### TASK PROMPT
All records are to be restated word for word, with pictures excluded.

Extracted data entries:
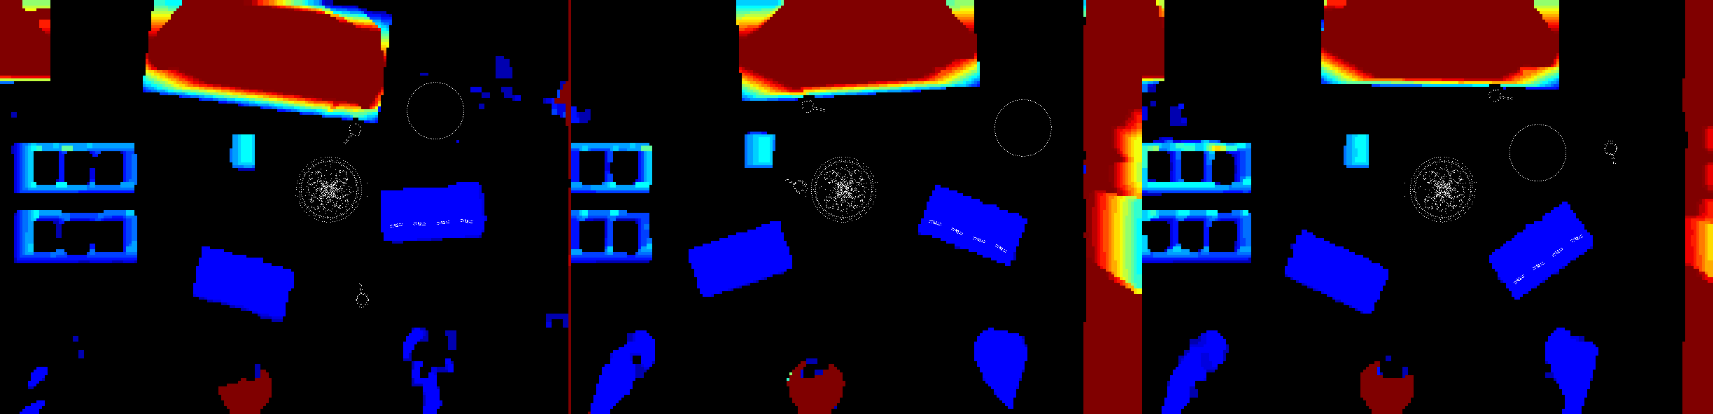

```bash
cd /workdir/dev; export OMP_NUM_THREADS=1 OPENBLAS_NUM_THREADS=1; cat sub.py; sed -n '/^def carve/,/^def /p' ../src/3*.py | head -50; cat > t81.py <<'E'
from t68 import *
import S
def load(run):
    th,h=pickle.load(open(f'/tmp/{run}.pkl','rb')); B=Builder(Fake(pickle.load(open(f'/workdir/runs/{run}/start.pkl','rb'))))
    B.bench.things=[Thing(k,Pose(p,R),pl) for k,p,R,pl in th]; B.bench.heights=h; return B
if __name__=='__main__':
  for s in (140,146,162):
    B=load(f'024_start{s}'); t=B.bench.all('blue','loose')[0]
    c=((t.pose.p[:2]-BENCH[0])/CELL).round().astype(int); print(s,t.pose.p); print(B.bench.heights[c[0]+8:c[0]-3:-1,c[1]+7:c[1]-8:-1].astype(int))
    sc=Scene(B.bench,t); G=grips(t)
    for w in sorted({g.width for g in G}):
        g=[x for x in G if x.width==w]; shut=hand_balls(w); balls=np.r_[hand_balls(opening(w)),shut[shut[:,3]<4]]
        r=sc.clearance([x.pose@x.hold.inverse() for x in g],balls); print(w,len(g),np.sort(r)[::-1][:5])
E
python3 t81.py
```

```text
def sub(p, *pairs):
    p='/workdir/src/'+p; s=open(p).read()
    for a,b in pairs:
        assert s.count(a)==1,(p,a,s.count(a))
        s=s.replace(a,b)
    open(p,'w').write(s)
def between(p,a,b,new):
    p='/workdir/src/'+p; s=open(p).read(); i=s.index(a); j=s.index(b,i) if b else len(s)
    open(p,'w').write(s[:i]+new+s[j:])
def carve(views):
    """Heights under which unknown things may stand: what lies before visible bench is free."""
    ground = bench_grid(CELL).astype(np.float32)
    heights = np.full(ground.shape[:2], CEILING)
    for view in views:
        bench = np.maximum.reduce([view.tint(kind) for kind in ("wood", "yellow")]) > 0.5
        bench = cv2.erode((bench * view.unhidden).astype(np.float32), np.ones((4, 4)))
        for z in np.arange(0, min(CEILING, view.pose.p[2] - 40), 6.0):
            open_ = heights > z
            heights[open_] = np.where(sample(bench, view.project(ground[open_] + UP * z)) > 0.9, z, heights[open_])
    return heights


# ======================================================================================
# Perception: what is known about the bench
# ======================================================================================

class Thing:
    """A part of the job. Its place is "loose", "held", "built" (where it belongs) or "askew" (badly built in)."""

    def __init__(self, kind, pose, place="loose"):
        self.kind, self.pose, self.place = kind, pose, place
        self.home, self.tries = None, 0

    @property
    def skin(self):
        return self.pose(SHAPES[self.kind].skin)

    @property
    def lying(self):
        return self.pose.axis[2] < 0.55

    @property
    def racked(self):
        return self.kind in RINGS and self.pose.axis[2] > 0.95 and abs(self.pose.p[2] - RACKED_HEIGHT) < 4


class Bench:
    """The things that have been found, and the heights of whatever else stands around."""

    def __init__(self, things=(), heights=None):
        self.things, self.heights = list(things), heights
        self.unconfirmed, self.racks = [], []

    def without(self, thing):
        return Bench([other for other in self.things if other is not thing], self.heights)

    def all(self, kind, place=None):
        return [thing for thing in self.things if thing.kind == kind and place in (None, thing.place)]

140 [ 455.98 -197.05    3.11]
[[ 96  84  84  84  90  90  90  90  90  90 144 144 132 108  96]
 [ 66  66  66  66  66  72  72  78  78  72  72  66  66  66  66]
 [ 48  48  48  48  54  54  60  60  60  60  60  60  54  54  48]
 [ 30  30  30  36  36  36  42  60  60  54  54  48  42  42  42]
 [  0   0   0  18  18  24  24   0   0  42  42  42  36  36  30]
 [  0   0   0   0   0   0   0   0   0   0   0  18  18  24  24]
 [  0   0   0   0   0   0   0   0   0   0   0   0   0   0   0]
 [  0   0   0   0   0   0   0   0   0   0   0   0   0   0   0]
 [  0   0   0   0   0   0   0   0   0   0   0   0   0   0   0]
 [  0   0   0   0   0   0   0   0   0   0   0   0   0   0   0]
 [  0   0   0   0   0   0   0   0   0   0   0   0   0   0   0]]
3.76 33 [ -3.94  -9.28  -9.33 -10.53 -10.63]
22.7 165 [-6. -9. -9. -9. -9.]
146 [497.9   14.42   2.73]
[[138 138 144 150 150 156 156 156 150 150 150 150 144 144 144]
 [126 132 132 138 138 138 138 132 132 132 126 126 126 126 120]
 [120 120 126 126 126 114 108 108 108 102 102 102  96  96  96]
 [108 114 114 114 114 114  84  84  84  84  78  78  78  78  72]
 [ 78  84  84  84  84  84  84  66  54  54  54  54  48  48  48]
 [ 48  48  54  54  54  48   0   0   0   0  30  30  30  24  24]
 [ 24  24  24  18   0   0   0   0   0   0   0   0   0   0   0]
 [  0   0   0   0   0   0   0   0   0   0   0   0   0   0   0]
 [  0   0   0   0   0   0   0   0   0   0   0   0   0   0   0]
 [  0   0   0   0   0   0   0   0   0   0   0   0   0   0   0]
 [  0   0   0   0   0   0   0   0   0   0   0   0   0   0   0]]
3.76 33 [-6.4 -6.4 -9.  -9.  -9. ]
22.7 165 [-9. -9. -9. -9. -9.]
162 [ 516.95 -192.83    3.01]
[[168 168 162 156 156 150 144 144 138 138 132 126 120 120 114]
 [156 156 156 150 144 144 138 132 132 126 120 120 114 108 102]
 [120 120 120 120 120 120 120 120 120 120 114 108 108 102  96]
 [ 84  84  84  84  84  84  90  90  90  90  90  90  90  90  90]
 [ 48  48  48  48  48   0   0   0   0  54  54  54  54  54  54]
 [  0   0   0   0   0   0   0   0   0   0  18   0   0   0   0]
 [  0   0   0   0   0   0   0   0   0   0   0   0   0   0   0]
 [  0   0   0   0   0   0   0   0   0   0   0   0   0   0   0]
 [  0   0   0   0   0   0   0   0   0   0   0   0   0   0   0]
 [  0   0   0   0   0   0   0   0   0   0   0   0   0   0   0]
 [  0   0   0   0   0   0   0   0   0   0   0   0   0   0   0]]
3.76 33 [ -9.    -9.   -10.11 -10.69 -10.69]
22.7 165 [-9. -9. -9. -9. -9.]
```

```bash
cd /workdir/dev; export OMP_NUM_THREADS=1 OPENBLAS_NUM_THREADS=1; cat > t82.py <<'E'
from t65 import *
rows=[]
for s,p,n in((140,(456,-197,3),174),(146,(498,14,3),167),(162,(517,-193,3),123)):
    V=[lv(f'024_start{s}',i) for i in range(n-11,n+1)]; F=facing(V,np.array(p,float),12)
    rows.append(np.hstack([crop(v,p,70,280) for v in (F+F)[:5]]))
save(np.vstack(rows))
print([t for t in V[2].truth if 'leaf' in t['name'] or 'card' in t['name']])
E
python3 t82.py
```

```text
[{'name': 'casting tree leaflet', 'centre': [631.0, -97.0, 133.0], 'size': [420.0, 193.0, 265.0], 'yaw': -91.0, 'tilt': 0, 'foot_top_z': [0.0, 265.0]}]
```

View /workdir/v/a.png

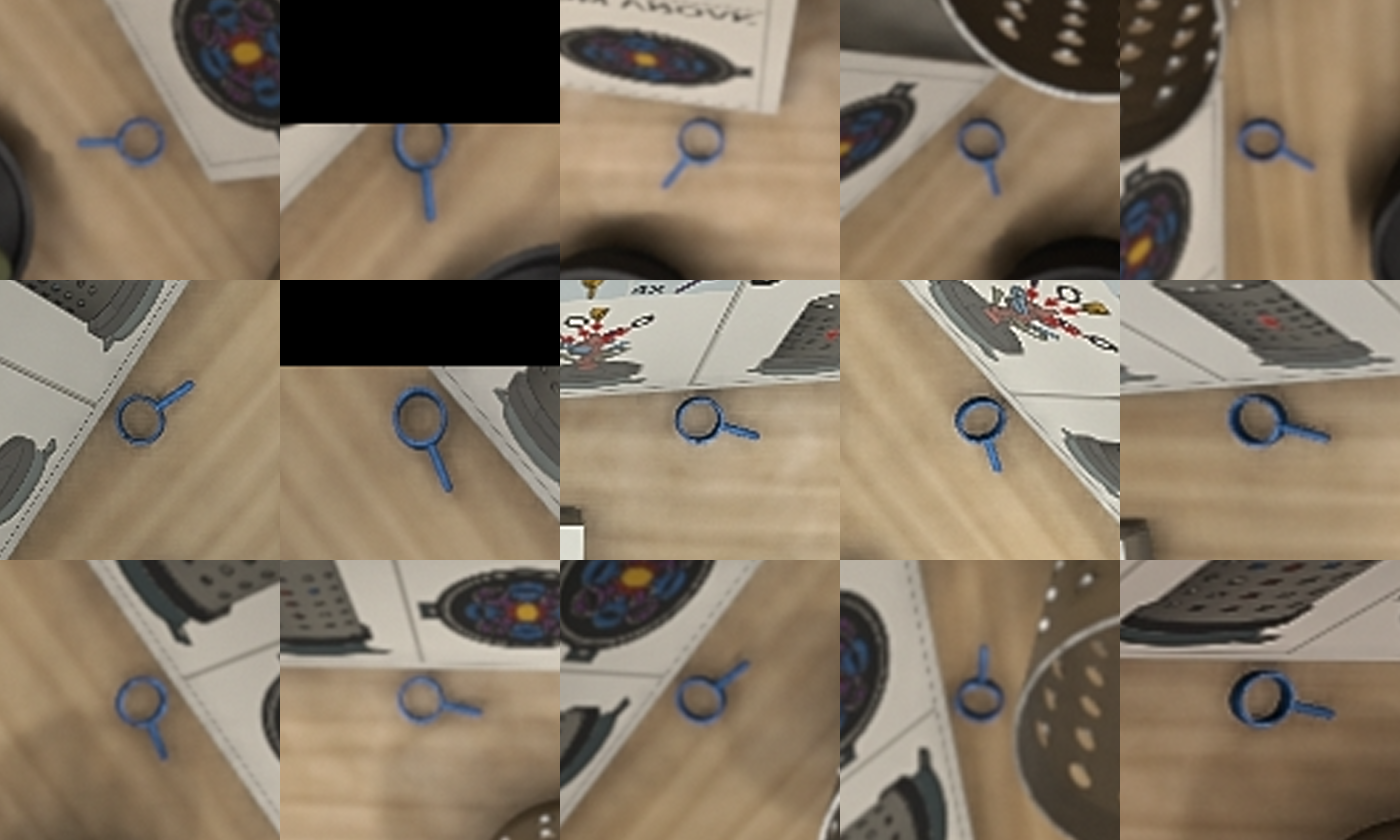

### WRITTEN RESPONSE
```bash
cd /workdir/dev; export OMP_NUM_THREADS=1 OPENBLAS_NUM_THREADS=1; cat sub.py; sed -n '/^def carve/,/^def /p' ../src/3*.py | head -50; cat > t81.py <<'E'
from t68 import *
import S
def load(run):
    th,h=pickle.load(open(f'/tmp/{run}.pkl','rb')); B=Builder(Fake(pickle.load(open(f'/workdir/runs/{run}/start.pkl','rb'))))
    B.bench.things=[Thing(k,Pose(p,R),pl) for k,p,R,pl in th]; B.bench.heights=h; return B
if __name__=='__main__':
  for s in (140,146,162):
    B=load(f'024_start{s}'); t=B.bench.all('blue','loose')[0]
    c=((t.pose.p[:2]-BENCH[0])/CELL).round().astype(int); print(s,t.pose.p); print(B.bench.heights[c[0]+8:c[0]-3:-1,c[1]+7:c[1]-8:-1].astype(int))
    sc=Scene(B.bench,t); G=grips(t)
    for w in sorted({g.width for g in G}):
        g=[x for x in G if x.width==w]; shut=hand_balls(w); balls=np.r_[hand_balls(opening(w)),shut[shut[:,3]<4]]
        r=sc.clearance([x.pose@x.hold.inverse() for x in g],balls); print(w,len(g),np.sort(r)[::-1][:5])
E
python3 t81.py
```

```text
def sub(p, *pairs):
    p='/workdir/src/'+p; s=open(p).read()
    for a,b in pairs:
        assert s.count(a)==1,(p,a,s.count(a))
        s=s.replace(a,b)
    open(p,'w').write(s)
def between(p,a,b,new):
    p='/workdir/src/'+p; s=open(p).read(); i=s.index(a); j=s.index(b,i) if b else len(s)
    open(p,'w').write(s[:i]+new+s[j:])
def carve(views):
    """Heights under which unknown things may stand: what lies before visible bench is free."""
    ground = bench_grid(CELL).astype(np.float32)
    heights = np.full(ground.shape[:2], CEILING)
    for view in views:
        bench = np.maximum.reduce([view.tint(kind) for kind in ("wood", "yellow")]) > 0.5
        bench = cv2.erode((bench * view.unhidden).astype(np.float32), np.ones((4, 4)))
        for z in np.arange(0, min(CEILING, view.pose.p[2] - 40), 6.0):
            open_ = heights > z
            heights[open_] = np.where(sample(bench, view.project(ground[open_] + UP * z)) > 0.9, z, heights[open_])
    return heights


# ======================================================================================
# Perception: what is known about the bench
# ======================================================================================

class Thing:
    """A part of the job. Its place is "loose", "held", "built" (where it belongs) or "askew" (badly built in)."""

    def __init__(self, kind, pose, place="loose"):
        self.kind, self.pose, self.place = kind, pose, place
        self.home, self.tries = None, 0

    @property
    def skin(self):
        return self.pose(SHAPES[self.kind].skin)

    @property
    def lying(self):
        return self.pose.axis[2] < 0.55

    @property
    def racked(self):
        return self.kind in RINGS and self.pose.axis[2] > 0.95 and abs(self.pose.p[2] - RACKED_HEIGHT) < 4


class Bench:
    """The things that have been found, and the heights of whatever else stands around."""

    def __init__(self, things=(), heights=None):
        self.things, self.heights = list(things), heights
        self.unconfirmed, self.racks = [], []

    def without(self, thing):
        return Bench([other for other in self.things if other is not thing], self.heights)

    def all(self, kind, place=None):
        return [thing for thing in self.things if thing.kind == kind and place in (None, thing.place)]

140 [ 455.98 -197.05    3.11]
[[ 96  84  84  84  90  90  90  90  90  90 144 144 132 108  96]
 [ 66  66  66  66  66  72  72  78  78  72  72  66  66  66  66]
 [ 48  48  48  48  54  54  60  60  60  60  60  60  54  54  48]
 [ 30  30  30  36  36  36  42  60  60  54  54  48  42  42  42]
 [  0   0   0  18  18  24  24   0   0  42  42  42  36  36  30]
 [  0   0   0   0   0   0   0   0   0   0   0  18  18  24  24]
 [  0   0   0   0   0   0   0   0   0   0   0   0   0   0   0]
 [  0   0   0   0   0   0   0   0   0   0   0   0   0   0   0]
 [  0   0   0   0   0   0   0   0   0   0   0   0   0   0   0]
 [  0   0   0   0   0   0   0   0   0   0   0   0   0   0   0]
 [  0   0   0   0   0   0   0   0   0   0   0   0   0   0   0]]
3.76 33 [ -3.94  -9.28  -9.33 -10.53 -10.63]
22.7 165 [-6. -9. -9. -9. -9.]
146 [497.9   14.42   2.73]
[[138 138 144 150 150 156 156 156 150 150 150 150 144 144 144]
 [126 132 132 138 138 138 138 132 132 132 126 126 126 126 120]
 [120 120 126 126 126 114 108 108 108 102 102 102  96  96  96]
 [108 114 114 114 114 114  84  84  84  84  78  78  78  78  72]
 [ 78  84  84  84  84  84  84  66  54  54  54  54  48  48  48]
 [ 48  48  54  54  54  48   0   0   0   0  30  30  30  24  24]
 [ 24  24  24  18   0   0   0   0   0   0   0   0   0   0   0]
 [  0   0   0   0   0   0   0   0   0   0   0   0   0   0   0]
 [  0   0   0   0   0   0   0   0   0   0   0   0   0   0   0]
 [  0   0   0   0   0   0   0   0   0   0   0   0   0   0   0]
 [  0   0   0   0   0   0   0   0   0   0   0   0   0   0   0]]
3.76 33 [-6.4 -6.4 -9.  -9.  -9. ]
22.7 165 [-9. -9. -9. -9. -9.]
162 [ 516.95 -192.83    3.01]
[[168 168 162 156 156 150 144 144 138 138 132 126 120 120 114]
 [156 156 156 150 144 144 138 132 132 126 120 120 114 108 102]
 [120 120 120 120 120 120 120 120 120 120 114 108 108 102  96]
 [ 84  84  84  84  84  84  90  90  90  90  90  90  90  90  90]
 [ 48  48  48  48  48   0   0   0   0  54  54  54  54  54  54]
 [  0   0   0   0   0   0   0   0   0   0  18   0   0   0   0]
 [  0   0   0   0   0   0   0   0   0   0   0   0   0   0   0]
 [  0   0   0   0   0   0   0   0   0   0   0   0   0   0   0]
 [  0   0   0   0   0   0   0   0   0   0   0   0   0   0   0]
 [  0   0   0   0   0   0   0   0   0   0   0   0   0   0   0]
 [  0   0   0   0   0   0   0   0   0   0   0   0   0   0   0]]
3.76 33 [ -9.    -9.   -10.11 -10.69 -10.69]
22.7 165 [-9. -9. -9. -9. -9.]
```

```bash
cd /workdir/dev; export OMP_NUM_THREADS=1 OPENBLAS_NUM_THREADS=1; cat > t82.py <<'E'
from t65 import *
rows=[]
for s,p,n in((140,(456,-197,3),174),(146,(498,14,3),167),(162,(517,-193,3),123)):
    V=[lv(f'024_start{s}',i) for i in range(n-11,n+1)]; F=facing(V,np.array(p,float),12)
    rows.append(np.hstack([crop(v,p,70,280) for v in (F+F)[:5]]))
save(np.vstack(rows))
print([t for t in V[2].truth if 'leaf' in t['name'] or 'card' in t['name']])
E
python3 t82.py
```

```text
[{'name': 'casting tree leaflet', 'centre': [631.0, -97.0, 133.0], 'size': [420.0, 193.0, 265.0], 'yaw': -91.0, 'tilt': 0, 'foot_top_z': [0.0, 265.0]}]
```

View /workdir/v/a.png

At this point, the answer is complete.